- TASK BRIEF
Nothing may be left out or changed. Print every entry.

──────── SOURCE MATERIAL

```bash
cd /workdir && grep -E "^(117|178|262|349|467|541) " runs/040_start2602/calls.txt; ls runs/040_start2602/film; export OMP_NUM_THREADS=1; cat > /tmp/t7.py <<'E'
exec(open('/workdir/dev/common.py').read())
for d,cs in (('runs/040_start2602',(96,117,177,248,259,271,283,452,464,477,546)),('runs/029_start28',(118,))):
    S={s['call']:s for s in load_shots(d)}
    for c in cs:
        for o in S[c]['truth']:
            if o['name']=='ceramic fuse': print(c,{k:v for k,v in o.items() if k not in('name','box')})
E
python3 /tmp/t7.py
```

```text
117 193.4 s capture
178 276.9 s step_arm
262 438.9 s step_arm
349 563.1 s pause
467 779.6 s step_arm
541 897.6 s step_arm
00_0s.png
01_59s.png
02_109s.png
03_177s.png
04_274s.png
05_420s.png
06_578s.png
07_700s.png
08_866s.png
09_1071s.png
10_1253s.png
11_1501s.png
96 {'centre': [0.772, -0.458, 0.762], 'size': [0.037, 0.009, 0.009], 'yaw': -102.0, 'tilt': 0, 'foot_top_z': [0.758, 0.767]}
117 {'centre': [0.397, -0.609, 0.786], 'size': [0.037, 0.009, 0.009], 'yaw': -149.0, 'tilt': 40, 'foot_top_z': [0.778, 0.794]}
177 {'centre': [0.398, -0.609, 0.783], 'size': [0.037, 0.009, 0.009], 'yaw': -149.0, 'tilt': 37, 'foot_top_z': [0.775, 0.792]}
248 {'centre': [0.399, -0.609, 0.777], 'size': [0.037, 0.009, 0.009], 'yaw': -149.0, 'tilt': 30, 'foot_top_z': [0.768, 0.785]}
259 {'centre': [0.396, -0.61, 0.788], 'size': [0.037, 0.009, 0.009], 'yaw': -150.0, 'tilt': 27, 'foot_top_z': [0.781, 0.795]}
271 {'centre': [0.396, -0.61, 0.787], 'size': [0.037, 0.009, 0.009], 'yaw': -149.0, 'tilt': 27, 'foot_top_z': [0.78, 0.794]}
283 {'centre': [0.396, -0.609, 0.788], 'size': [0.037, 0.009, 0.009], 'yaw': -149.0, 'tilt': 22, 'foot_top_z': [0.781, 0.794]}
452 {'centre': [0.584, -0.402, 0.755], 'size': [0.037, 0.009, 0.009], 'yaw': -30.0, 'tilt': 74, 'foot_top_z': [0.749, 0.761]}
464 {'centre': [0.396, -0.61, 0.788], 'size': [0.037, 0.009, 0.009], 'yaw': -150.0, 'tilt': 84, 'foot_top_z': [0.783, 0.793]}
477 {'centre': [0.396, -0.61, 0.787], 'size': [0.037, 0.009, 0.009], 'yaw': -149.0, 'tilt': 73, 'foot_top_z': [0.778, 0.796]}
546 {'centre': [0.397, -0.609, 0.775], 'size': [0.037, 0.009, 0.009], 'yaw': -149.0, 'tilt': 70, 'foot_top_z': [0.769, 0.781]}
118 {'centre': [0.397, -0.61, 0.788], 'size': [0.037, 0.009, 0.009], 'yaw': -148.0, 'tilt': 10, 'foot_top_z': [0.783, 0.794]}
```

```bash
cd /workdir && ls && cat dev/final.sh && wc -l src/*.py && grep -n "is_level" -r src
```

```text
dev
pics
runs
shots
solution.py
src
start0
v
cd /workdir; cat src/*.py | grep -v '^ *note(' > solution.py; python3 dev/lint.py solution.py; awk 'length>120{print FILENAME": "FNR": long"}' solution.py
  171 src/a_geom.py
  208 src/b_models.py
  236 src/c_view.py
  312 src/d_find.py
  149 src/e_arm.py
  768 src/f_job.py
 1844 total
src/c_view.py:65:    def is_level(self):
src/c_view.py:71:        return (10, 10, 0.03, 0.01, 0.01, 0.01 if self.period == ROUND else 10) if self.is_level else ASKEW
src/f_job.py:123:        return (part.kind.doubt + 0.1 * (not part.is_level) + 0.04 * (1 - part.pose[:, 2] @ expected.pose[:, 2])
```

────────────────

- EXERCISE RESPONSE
```bash
cd /workdir && grep -E "^(117|178|262|349|467|541) " runs/040_start2602/calls.txt; ls runs/040_start2602/film; export OMP_NUM_THREADS=1; cat > /tmp/t7.py <<'E'
exec(open('/workdir/dev/common.py').read())
for d,cs in (('runs/040_start2602',(96,117,177,248,259,271,283,452,464,477,546)),('runs/029_start28',(118,))):
    S={s['call']:s for s in load_shots(d)}
    for c in cs:
        for o in S[c]['truth']:
            if o['name']=='ceramic fuse': print(c,{k:v for k,v in o.items() if k not in('name','box')})
E
python3 /tmp/t7.py
```

```text
117 193.4 s capture
178 276.9 s step_arm
262 438.9 s step_arm
349 563.1 s pause
467 779.6 s step_arm
541 897.6 s step_arm
00_0s.png
01_59s.png
02_109s.png
03_177s.png
04_274s.png
05_420s.png
06_578s.png
07_700s.png
08_866s.png
09_1071s.png
10_1253s.png
11_1501s.png
96 {'centre': [0.772, -0.458, 0.762], 'size': [0.037, 0.009, 0.009], 'yaw': -102.0, 'tilt': 0, 'foot_top_z': [0.758, 0.767]}
117 {'centre': [0.397, -0.609, 0.786], 'size': [0.037, 0.009, 0.009], 'yaw': -149.0, 'tilt': 40, 'foot_top_z': [0.778, 0.794]}
177 {'centre': [0.398, -0.609, 0.783], 'size': [0.037, 0.009, 0.009], 'yaw': -149.0, 'tilt': 37, 'foot_top_z': [0.775, 0.792]}
248 {'centre': [0.399, -0.609, 0.777], 'size': [0.037, 0.009, 0.009], 'yaw': -149.0, 'tilt': 30, 'foot_top_z': [0.768, 0.785]}
259 {'centre': [0.396, -0.61, 0.788], 'size': [0.037, 0.009, 0.009], 'yaw': -150.0, 'tilt': 27, 'foot_top_z': [0.781, 0.795]}
271 {'centre': [0.396, -0.61, 0.787], 'size': [0.037, 0.009, 0.009], 'yaw': -149.0, 'tilt': 27, 'foot_top_z': [0.78, 0.794]}
283 {'centre': [0.396, -0.609, 0.788], 'size': [0.037, 0.009, 0.009], 'yaw': -149.0, 'tilt': 22, 'foot_top_z': [0.781, 0.794]}
452 {'centre': [0.584, -0.402, 0.755], 'size': [0.037, 0.009, 0.009], 'yaw': -30.0, 'tilt': 74, 'foot_top_z': [0.749, 0.761]}
464 {'centre': [0.396, -0.61, 0.788], 'size': [0.037, 0.009, 0.009], 'yaw': -150.0, 'tilt': 84, 'foot_top_z': [0.783, 0.793]}
477 {'centre': [0.396, -0.61, 0.787], 'size': [0.037, 0.009, 0.009], 'yaw': -149.0, 'tilt': 73, 'foot_top_z': [0.778, 0.796]}
546 {'centre': [0.397, -0.609, 0.775], 'size': [0.037, 0.009, 0.009], 'yaw': -149.0, 'tilt': 70, 'foot_top_z': [0.769, 0.781]}
118 {'centre': [0.397, -0.61, 0.788], 'size': [0.037, 0.009, 0.009], 'yaw': -148.0, 'tilt': 10, 'foot_top_z': [0.783, 0.794]}
```

```bash
cd /workdir && ls && cat dev/final.sh && wc -l src/*.py && grep -n "is_level" -r src
```

```text
dev
pics
runs
shots
solution.py
src
start0
v
cd /workdir; cat src/*.py | grep -v '^ *note(' > solution.py; python3 dev/lint.py solution.py; awk 'length>120{print FILENAME": "FNR": long"}' solution.py
  171 src/a_geom.py
  208 src/b_models.py
  236 src/c_view.py
  312 src/d_find.py
  149 src/e_arm.py
  768 src/f_job.py
 1844 total
src/c_view.py:65:    def is_level(self):
src/c_view.py:71:        return (10, 10, 0.03, 0.01, 0.01, 0.01 if self.period == ROUND else 10) if self.is_level else ASKEW
src/f_job.py:123:        return (part.kind.doubt + 0.1 * (not part.is_level) + 0.04 * (1 - part.pose[:, 2] @ expected.pose[:, 2])
```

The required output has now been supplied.